Partnership opportunities
Not included among the pillars are programs that Prime Medicine is advancing as potential partnership opportunities—a category that includes the company’s cystic fibrosis program (LNP delivery, discovery phase), for which initial research funding has been provided by the Cystic Research Foundation; a CAR-T program for oncology/autoimmune indications (ex vivo delivery; discovery phase); and two discovery programs focused on ear disorders, Usher syndrome (Type 3); and non-syndromic hearing loss targeting GJB2.
Addressing investors at the 42nd Annual J.P. Morgan Healthcare Conference, Gottesdiener said Prime Medicine supported its IND filing with data that showed:
- No off-target editing detected in healthy human donor CD34+ cells, according to a targeted in vitro analysis of 550 potential off-target sites of off-target editing.
- No large deletions or translocations in bone marrow engrafted Prime-Edited LT-HSCs, according to data from an in vivo analysis from mouse bone marrow harvested 16 weeks after engraftment was complete.
- Translocation positive control: Cas9 nuclease-edited cells, generated by transfecting HEK293T cells with single guide RNA (sgRNA) targeting NCF1 and Streptococcus pyogenes Cas9 (SpCas9) mRNA.
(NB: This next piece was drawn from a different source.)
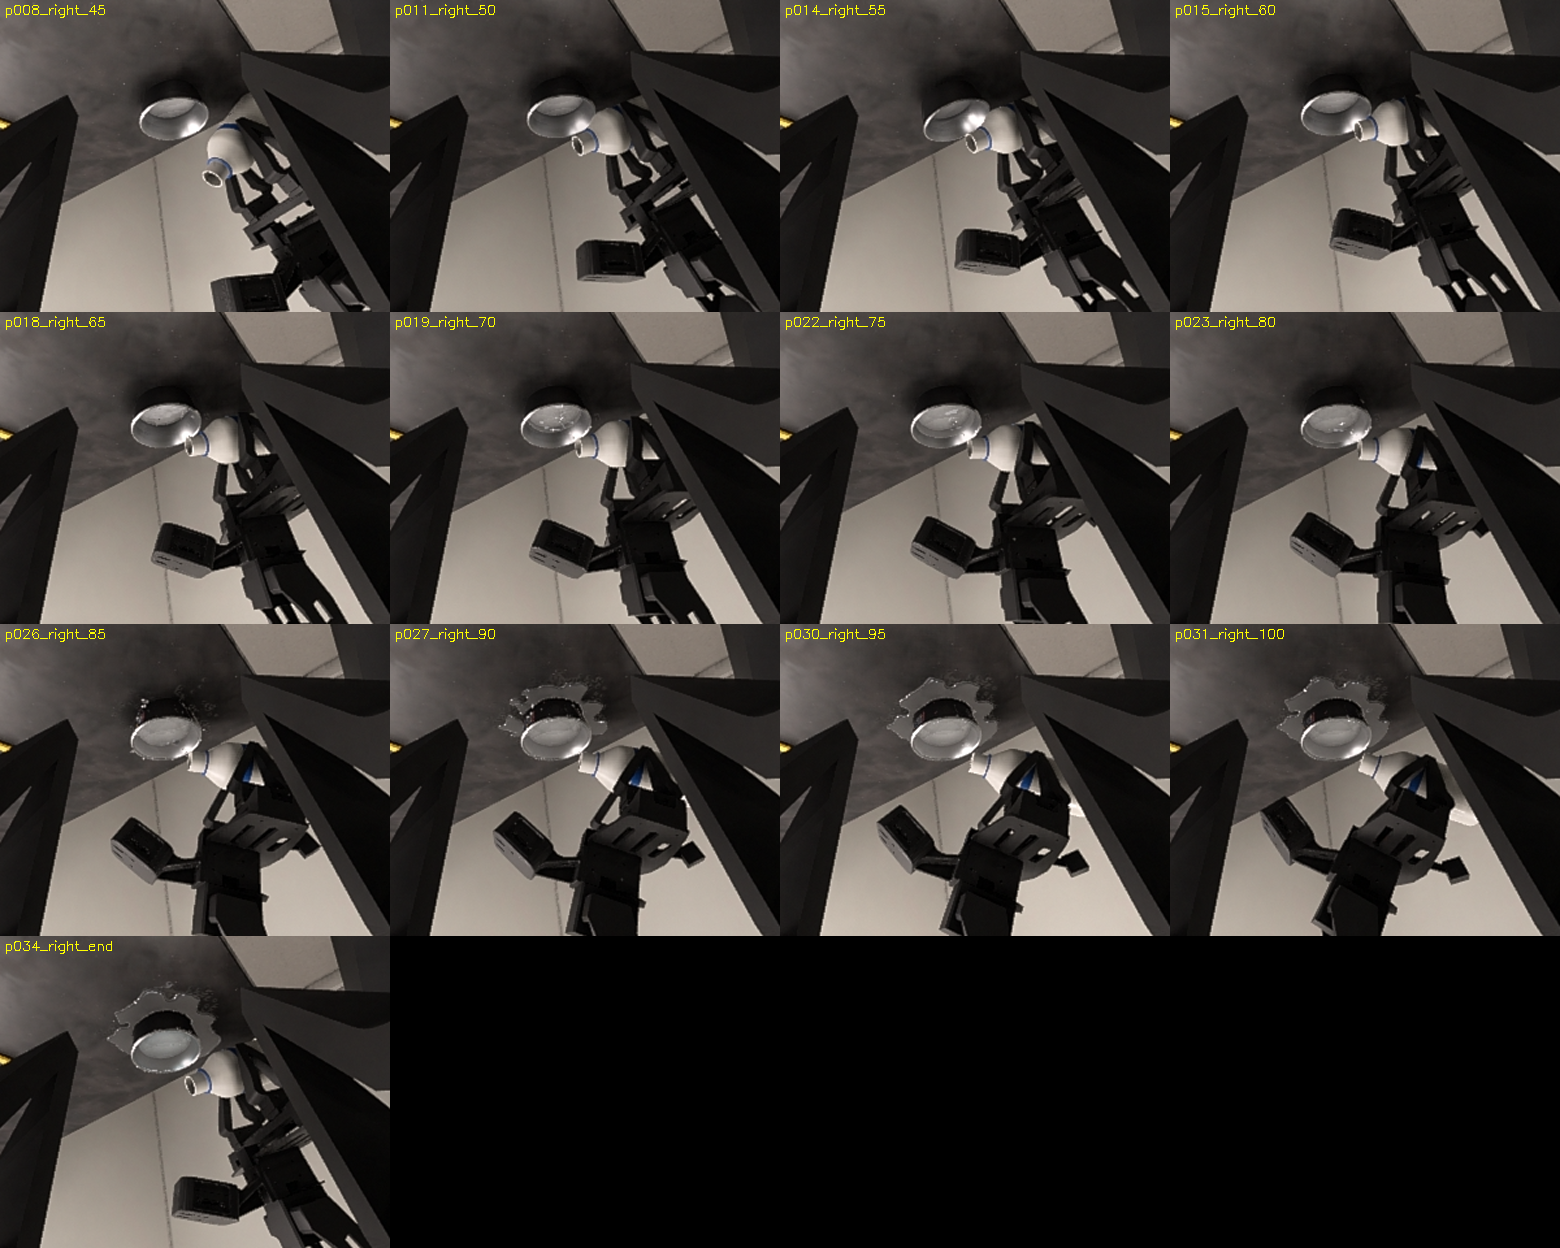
Prime Medicine said it plans to present additional preclinical data at three upcoming meetings: the 3rd Annual LNP Formulation and Process Development Summit; the American Society of Cell & Gene Therapy (ASGCT) 27th Annual Meeting; and TIDES USA Oligonucleotide & Peptide Therapeutics Conference.
Prime editing was first described in a 2019 paper published in Nature by Andrew Anzalone, MD, PhD, and colleagues in the Broad Institute lab of genome editing pioneer David Liu, PhD, whose lab a few years earlier developed another genome editing approach without double-stranded breaks in DNA called base editing. Anzalone discussed the technology and the company on GEN’s “Close to the Edge” video interview series. (Anzalone is Prime’s lead developer of prime editing, and the company’s scientific co-founder.)
Prime editing can introduce targeted insertions, deletions, and all 12 possible base-to-base substitutions. Liu told GEN at the time that of the roughly 75,000 cataloged pathogenic mutations in human genetic diseases, prime editing had the versatility and potential to correct the majority (89%) of them.
Liu co-founded Prime Medicine in 2020 to commercialize prime editing based on Anzalone’s groundbreaking work when he was a postdoctoral fellow, by developing treatments based on applying the technology’s “search and replace” approach to genome editing. The company went public in 2022.